Hämosiderin – Definition, Histologie und Entstehung

Hämosiderin – Definition, Histologie und Entstehung

Hämosiderin – Definition, Histologie und EntstehungWir Menschen nehmen regelmäßig Mineralien auf und Nährwerte, die für unseren Körper sowie dessen Funktion wichtig sind. Dazu gehört auch Eisen. Dies nehmen wir jedoch selten als reine „Eisenform“ in Form von Eisen-Tabletten zu uns, weil der starke Eisengeschmack nicht jedermanns Dingen ist, aber dafür ist Eisen auch in vielen Gemüsesorten ein wenig enthalten. Das Hämosiderin ist derweil eine chemische Mischung des Eisens in unserem Körper, welches beispielsweise für die Wundheilung auf unserer Haut verantwortlich ist und diese durch den Stoffwechsel begünstigt. Deswegen fanden wir es wichtig, dass wir uns mit der Histologie ein wenig auseinandersetzen und erklären, wieso der Hämosiderin Vorgang in unserem Körper wichtig ist, gleichwohl ihn nur wenige kennen.

Was ist Hämosiderin?

Während Ferritin in unserem Körper sogar gespeichert werden kann, ist das wasserunlösliche Eisenkomplex vor allem im Makrophagen zu finden. Als Hämosiderin bezeichnet man jedoch nicht das Eisen selber, sondern den körperlichen chemischen Vorgang, der mittels dem Eisen in unserem Körper stattfindet sowie den Proteinen und Eiweißen. Die goldgelbe Farbe dürfen wir hier auch einmal erwähnen, denn es ist deutlich für Mediziner zu erkennen. Da wo größere Blutungen auftreten, eine Wunde auf der Haut zu finden ist oder sogar bei einer Herzinsuffizienz tritt vermehrt der chemische Vorgang Hämosiderin auf, weil hier der Heilungsprozess als Funktion ebenfalls vorhanden ist.
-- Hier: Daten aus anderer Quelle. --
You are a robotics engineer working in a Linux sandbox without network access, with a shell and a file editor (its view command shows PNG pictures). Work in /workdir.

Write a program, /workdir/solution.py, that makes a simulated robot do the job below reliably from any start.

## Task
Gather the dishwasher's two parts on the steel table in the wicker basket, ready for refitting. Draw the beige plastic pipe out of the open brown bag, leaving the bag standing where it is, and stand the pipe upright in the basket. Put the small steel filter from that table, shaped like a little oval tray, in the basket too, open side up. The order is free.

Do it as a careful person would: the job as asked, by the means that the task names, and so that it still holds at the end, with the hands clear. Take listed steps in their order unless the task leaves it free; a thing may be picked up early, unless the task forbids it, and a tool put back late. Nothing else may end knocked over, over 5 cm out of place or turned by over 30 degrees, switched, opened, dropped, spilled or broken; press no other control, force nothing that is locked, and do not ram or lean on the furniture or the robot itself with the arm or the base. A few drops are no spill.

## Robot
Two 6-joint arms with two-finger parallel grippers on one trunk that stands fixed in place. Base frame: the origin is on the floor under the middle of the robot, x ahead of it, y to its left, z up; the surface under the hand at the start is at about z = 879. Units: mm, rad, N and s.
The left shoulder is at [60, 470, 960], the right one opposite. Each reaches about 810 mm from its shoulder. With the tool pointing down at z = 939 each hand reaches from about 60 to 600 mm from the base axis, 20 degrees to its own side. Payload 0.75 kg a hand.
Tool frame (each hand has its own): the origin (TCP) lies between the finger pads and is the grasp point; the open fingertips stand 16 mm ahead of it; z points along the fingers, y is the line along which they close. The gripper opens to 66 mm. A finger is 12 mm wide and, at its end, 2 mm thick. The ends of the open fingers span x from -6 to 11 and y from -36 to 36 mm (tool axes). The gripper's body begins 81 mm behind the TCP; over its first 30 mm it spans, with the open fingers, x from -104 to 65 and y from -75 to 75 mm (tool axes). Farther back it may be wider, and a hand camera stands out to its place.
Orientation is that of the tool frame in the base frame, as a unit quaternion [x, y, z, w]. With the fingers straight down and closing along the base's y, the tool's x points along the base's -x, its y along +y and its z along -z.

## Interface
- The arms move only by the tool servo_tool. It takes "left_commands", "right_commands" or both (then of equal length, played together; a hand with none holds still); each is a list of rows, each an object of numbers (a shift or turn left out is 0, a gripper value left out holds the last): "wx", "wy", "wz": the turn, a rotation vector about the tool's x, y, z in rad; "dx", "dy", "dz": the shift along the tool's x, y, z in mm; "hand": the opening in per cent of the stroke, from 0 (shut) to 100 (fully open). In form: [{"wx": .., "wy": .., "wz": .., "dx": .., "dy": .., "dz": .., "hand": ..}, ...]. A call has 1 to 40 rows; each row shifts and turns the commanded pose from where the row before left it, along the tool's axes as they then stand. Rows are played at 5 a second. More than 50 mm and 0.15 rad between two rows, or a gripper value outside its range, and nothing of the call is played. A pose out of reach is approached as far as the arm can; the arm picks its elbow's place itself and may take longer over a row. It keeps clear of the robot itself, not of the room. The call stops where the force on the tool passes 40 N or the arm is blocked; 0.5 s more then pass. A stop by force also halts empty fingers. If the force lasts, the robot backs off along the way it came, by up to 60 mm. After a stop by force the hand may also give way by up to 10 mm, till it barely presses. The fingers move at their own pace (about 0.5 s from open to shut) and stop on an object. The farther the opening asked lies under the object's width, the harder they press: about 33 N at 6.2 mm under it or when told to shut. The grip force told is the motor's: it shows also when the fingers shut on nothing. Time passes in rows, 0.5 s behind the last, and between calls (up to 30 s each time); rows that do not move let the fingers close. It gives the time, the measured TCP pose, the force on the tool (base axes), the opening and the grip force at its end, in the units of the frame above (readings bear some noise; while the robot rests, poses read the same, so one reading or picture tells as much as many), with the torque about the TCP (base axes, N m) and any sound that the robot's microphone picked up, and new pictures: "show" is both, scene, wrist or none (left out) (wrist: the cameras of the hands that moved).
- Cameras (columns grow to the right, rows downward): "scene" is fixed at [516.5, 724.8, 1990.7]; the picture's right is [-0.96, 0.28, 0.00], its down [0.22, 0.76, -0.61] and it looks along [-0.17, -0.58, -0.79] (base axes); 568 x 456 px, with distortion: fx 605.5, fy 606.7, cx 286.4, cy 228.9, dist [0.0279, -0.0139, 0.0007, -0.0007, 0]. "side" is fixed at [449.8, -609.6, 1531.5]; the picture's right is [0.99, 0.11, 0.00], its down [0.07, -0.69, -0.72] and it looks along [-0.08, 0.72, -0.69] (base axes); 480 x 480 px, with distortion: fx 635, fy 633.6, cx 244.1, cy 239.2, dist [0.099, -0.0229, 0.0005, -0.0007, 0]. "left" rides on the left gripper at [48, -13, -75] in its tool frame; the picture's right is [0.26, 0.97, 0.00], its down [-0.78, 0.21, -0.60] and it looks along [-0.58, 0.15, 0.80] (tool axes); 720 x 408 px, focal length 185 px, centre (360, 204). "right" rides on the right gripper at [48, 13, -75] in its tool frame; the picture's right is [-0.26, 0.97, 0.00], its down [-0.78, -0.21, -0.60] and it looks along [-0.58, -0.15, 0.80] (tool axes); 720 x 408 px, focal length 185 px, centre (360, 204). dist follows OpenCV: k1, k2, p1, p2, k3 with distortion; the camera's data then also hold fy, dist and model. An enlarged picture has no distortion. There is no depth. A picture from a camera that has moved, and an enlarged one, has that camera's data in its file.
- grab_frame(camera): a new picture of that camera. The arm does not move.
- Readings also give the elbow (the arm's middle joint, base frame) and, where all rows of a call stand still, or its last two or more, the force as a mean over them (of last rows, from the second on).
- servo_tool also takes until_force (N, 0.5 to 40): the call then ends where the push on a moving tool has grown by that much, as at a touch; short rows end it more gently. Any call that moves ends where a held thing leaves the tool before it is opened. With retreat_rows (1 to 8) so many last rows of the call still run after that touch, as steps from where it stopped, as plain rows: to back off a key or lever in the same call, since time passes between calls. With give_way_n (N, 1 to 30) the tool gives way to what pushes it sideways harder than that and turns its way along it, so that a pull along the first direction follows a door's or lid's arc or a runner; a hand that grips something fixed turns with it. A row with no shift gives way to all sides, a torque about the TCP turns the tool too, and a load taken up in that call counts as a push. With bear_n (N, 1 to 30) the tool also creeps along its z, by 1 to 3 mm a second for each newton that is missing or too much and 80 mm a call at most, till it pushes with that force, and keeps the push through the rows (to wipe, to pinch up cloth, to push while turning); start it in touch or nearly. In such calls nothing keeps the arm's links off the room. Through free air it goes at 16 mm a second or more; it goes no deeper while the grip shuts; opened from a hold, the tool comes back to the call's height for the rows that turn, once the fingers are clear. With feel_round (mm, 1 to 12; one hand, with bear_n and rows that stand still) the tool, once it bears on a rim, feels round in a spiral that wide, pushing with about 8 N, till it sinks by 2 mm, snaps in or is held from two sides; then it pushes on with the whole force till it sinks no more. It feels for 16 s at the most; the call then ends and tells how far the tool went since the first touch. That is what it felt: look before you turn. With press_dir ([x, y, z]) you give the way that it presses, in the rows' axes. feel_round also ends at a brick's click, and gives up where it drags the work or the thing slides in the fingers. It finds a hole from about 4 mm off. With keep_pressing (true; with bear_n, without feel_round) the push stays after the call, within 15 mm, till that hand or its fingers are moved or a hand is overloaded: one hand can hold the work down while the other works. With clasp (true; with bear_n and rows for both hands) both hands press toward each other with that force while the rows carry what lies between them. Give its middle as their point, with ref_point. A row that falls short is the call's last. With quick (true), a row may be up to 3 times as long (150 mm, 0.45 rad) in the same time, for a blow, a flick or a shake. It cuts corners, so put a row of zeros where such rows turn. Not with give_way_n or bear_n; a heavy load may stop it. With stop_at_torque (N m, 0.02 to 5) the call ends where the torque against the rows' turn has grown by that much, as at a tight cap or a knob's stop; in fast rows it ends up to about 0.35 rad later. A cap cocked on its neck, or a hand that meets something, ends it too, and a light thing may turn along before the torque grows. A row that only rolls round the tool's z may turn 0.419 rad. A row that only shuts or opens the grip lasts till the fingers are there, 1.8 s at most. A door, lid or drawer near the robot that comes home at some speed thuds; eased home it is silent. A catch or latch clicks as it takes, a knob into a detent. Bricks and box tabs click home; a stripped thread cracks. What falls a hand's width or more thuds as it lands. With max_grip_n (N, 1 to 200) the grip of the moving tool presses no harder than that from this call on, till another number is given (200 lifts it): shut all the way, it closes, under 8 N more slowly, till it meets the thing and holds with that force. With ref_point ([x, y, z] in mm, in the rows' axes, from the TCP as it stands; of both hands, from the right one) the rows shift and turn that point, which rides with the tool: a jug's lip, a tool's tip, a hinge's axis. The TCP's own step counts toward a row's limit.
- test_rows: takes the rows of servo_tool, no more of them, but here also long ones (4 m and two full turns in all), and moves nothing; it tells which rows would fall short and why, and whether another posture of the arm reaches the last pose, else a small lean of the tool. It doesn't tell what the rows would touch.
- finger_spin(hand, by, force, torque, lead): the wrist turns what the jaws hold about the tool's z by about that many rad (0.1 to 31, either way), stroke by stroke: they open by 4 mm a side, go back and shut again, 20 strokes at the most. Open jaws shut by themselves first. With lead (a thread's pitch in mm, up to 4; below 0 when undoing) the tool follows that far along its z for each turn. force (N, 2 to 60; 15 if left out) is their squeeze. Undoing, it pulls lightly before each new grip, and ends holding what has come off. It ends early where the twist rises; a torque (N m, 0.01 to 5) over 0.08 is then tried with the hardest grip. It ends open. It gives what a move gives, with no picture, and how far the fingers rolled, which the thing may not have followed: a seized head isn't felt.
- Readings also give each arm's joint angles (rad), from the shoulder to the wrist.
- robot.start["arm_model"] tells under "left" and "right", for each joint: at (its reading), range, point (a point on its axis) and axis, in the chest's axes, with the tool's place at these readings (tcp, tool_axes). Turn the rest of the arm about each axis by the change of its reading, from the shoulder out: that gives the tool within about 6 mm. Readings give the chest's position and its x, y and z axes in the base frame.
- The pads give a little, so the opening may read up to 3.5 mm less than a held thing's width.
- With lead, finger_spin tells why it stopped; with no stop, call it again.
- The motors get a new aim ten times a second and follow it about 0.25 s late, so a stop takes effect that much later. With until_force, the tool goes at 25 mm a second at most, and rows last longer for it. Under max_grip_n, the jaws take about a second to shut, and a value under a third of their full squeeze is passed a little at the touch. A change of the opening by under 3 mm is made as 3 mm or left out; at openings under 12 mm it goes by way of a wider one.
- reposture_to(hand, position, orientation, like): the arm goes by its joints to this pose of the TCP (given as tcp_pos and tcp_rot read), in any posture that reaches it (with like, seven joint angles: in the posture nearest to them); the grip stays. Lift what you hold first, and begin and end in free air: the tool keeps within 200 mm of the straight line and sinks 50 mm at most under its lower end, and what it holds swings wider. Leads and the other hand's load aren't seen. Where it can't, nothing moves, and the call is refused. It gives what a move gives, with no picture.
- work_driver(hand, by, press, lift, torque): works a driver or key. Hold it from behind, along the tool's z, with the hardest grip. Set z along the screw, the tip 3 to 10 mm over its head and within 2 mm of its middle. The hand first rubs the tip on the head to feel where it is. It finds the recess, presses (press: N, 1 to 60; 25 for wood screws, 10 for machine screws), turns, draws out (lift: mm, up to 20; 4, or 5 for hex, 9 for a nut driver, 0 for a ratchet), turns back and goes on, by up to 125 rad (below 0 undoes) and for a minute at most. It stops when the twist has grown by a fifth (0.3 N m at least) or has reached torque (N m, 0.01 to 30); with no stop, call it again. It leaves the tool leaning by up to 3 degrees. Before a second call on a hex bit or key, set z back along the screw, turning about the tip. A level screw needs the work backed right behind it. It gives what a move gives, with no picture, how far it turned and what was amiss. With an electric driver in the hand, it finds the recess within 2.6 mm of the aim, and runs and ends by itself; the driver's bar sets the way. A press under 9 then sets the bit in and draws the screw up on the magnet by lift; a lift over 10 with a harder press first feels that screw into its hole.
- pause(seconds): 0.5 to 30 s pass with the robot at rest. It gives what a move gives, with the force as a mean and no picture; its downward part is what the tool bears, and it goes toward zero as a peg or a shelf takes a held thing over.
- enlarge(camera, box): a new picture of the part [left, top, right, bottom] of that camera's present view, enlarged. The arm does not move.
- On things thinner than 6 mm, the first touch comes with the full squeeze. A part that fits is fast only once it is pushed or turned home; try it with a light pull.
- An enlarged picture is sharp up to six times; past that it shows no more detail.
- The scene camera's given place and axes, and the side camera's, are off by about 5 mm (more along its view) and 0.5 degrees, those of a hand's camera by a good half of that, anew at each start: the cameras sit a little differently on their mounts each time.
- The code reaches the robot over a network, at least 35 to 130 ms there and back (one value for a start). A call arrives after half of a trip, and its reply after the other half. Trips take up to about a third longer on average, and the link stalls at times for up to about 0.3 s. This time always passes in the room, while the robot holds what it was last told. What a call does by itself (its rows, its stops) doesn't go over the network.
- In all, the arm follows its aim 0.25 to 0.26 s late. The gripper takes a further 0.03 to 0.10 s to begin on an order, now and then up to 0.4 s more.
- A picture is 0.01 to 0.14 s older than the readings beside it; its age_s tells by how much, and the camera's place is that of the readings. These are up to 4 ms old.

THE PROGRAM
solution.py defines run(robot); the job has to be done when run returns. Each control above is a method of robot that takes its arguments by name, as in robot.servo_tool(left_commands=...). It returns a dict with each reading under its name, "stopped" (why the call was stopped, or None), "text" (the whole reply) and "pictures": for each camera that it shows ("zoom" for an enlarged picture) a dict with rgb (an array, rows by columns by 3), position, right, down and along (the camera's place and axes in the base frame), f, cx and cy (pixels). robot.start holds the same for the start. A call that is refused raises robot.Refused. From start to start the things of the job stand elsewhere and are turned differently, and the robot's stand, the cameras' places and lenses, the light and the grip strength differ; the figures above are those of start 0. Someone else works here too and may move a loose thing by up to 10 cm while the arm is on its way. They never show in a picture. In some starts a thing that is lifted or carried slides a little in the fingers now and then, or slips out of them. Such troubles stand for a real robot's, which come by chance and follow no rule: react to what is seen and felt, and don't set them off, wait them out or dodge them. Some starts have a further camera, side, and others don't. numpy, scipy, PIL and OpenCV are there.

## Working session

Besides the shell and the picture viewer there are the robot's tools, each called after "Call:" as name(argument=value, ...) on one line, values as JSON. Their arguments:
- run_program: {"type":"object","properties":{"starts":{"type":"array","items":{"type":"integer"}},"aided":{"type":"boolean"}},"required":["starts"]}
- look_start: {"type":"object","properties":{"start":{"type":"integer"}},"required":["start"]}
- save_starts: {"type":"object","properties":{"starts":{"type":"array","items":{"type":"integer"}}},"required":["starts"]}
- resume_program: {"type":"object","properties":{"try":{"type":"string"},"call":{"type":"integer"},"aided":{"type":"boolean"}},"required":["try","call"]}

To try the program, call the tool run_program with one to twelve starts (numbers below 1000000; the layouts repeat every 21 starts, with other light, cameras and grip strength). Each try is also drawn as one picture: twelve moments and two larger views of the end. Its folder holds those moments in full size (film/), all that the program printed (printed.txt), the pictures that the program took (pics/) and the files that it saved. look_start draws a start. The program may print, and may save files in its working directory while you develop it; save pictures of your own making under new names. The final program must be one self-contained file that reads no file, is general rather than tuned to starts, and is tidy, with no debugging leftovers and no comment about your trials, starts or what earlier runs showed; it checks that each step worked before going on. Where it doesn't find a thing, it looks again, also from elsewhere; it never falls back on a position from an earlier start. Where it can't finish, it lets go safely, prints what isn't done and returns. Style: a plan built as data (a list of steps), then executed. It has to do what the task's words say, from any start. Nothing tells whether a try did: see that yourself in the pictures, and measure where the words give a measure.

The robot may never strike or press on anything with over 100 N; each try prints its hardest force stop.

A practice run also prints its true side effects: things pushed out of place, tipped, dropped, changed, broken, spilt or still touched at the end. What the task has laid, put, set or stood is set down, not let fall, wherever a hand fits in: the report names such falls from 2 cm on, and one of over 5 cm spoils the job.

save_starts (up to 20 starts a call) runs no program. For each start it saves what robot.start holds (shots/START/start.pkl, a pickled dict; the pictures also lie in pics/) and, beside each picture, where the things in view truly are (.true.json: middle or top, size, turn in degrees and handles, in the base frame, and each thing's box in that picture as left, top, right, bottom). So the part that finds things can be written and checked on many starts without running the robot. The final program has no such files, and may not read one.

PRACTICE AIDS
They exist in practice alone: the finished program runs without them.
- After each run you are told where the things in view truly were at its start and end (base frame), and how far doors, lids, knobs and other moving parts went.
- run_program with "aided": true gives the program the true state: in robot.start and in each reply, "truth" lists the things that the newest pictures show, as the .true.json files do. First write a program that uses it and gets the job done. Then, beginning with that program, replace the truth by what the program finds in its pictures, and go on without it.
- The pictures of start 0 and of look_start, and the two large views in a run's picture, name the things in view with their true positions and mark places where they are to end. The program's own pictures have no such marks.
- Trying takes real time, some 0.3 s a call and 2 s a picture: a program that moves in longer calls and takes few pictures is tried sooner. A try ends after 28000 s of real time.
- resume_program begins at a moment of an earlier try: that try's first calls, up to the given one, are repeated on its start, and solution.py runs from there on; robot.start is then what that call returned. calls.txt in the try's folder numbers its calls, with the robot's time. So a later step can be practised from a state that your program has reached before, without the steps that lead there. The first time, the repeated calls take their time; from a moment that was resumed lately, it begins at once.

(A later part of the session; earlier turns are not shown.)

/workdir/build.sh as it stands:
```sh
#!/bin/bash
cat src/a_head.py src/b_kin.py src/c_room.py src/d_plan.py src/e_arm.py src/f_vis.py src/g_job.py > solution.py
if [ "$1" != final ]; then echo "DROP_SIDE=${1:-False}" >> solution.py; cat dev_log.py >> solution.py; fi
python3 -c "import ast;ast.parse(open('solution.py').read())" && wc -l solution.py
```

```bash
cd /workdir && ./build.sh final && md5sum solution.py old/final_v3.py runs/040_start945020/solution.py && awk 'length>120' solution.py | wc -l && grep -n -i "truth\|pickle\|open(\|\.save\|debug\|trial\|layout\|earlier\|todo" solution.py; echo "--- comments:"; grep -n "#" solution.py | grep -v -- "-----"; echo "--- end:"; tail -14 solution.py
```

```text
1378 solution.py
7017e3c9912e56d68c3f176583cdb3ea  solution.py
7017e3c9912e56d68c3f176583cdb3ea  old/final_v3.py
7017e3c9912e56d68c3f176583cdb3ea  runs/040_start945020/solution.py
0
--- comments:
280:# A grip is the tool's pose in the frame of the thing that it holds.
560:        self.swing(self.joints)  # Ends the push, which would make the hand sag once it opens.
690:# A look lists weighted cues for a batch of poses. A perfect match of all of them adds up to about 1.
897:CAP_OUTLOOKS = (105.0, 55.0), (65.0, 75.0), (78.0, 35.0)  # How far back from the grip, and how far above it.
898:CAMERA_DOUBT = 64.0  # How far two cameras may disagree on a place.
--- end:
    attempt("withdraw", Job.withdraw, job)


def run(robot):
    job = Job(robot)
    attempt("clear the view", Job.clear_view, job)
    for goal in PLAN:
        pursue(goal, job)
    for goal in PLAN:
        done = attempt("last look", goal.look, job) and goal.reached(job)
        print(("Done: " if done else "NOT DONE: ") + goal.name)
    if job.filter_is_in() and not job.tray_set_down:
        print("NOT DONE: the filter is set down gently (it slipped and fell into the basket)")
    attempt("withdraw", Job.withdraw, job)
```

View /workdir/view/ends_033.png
Histologie und Entstehung des Hämosiderin

1888 wurde von Ernst Neumann erstmals die Thematik Hämosiderin ins Leben gerufen. Nach ist der Name ebenfalls benannt. Denn er ist auch der „Erfinder“ oder Namensgeber des „Exklusionsgesetz der Hämoglobinabkömmlinge“. Seine Behauptung ist, dass Hämosiderin im menschlichen Organismus entsteht und das Hämatoidin die Nekrose der Pigmentsymbole darstellt. Was genau davon wirklich wahr ist, ist noch immer Gegenstand vieler Forschungen. Fakt ist jedoch, dass die Hämosiderin ein chemischer Vorgang in unserem Körper ist, welcher die Eiweiße und das Eisen nutzt, um entsprechend den Vorgang zu ermöglichen. Häufig bei Verletzungen, Insuffizienzen oder Erkrankungen tritt der Vorgang auf, sodass auch im Urin oder Gehirn die Ablagerung zu erkennen ist.

Struktur der Hämosiderin

Aus Ferritin und Eisen besteht die Struktur und das macht es nicht einfach, eine klar definierte Struktur zu definieren. Zudem ist der Zusatz vieler Proteine noch in dem chemischen Vorgang und er Ablagerung enthalten, sodass es nicht einfach ist, hier eine genaue Struktur zu definieren. Den chemischen Vorgang somit in einer Struktur unterzuordnen dürfte schwierig fallen. Letzten Endes ist das aber auch nicht notwendig, um das Verständnis für den Vorgang in unserem Körper offenzulegen und das dürfte uns hoffentlich gelungen sein. Doch in der Tat gibt es im Netz einige Bilder, die eventuell die Struktur chemisch auseinandersetzen und biologisch, sodass hier natürlich eine Idee möglich wäre.

Hämosiderin bezeichnet einen ganz natürlichen Vorgang in unserem Körper, der primär auch dort vorkommt, wo Verletzungen oder erschwert Blutungen auftreten. Das kann im Urin, auf der Haut oder auch im Gehirn sein. Denn auch zur Heilung ist der Prozess mit Färbung in gelb durchaus wichtig. Die chemische Voraussetzung ist durch Proteine, Ferritin und dem natürlichem Eisen in unserem Körper garantiert, sodass der Vorgang regelmäßig auch ohne unserem Wissens stattfindet.